Mal andersherum gedacht
von Jochen Steffens

Sie wissen, ich bin kein Freund von Verschwörungstheorien. Die meisten sind auch Unsinn. Aber heute werde ich das Logik-Pferd dennoch einmal von hinten aufzäumen und ein wenig „verschwörerisch“ argumentieren:

Ich finde es schon etwas seltsam, dass Irland zurzeit so im Mittelpunkt des Interesses steht. Irland will eigentlich keine Hilfen beantragen und behauptet bis Mitte 2011 finanziert zu sein: Wo ist also das Problem? China will Portugal aus der Krise helfen, also auch hier keine Probleme? Das kann man sicherlich alles diskutieren.  

Vielleicht hilft aber auch ein Rückblick auf den G20-Gipfel.

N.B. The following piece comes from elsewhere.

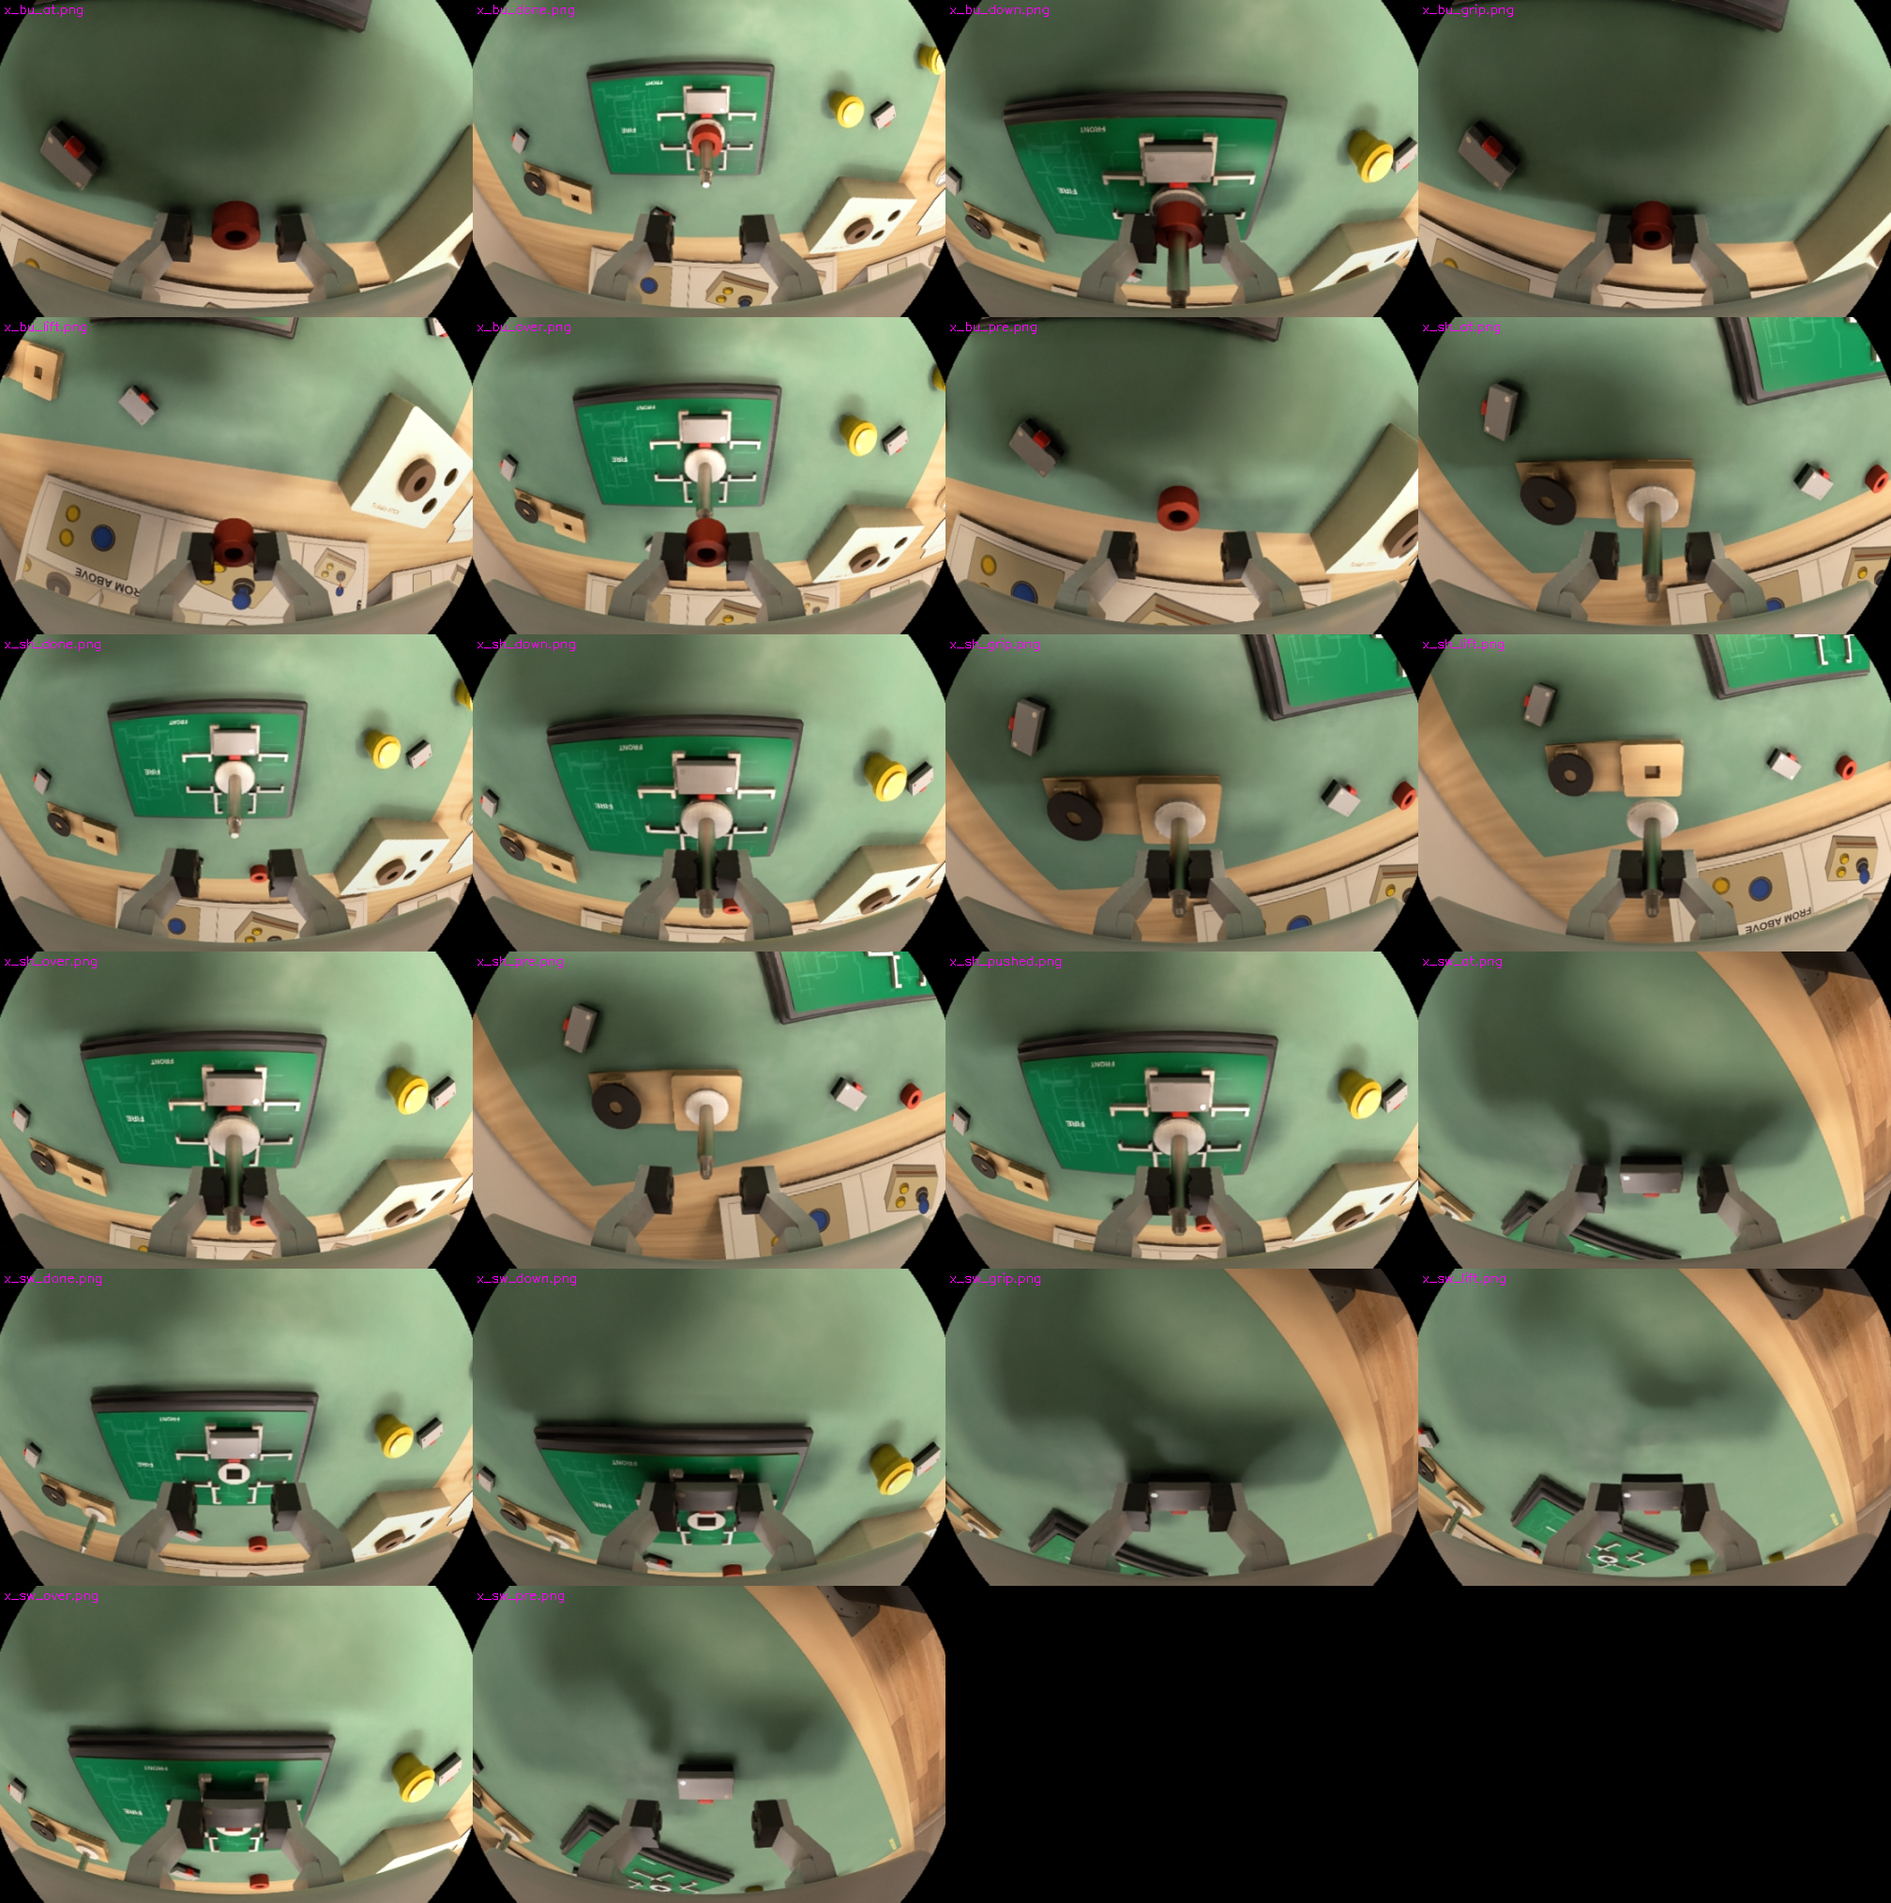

Schon im Vorfeld war klar geworden, dass die USA weiterhin die Geldschleusen offen lassen wollen. Das offizielle Argument der USA lautet: Wenn es den USA gut geht, geht es dem Rest der Welt auch gut. Das stimmt natürlich, aber die Sache hat doch einen Haken: Wenn der Dollar durch die Maßnahmen der Fed weiter abwertet, werten die anderen Währungen auf. Das verschlechtert deren Exportchancen. Und hier reagieren gerade exportorientierte Länder natürlich mit Ablehnung.

Starker Euro gleich Belastung für die PIIGS

Aber das ist nicht alles. Der Euro ist in den letzten Wochen und Monaten stark angestiegen. Gerade die sowieso schon angeschlagenen PIIGS-Länder werden diesen Anstieg direkt zu spüren bekommen. Und das ist ein Problem. Die EU kann einfach keinen steigenden Euro gebrauchen. Doch was ist zu tun?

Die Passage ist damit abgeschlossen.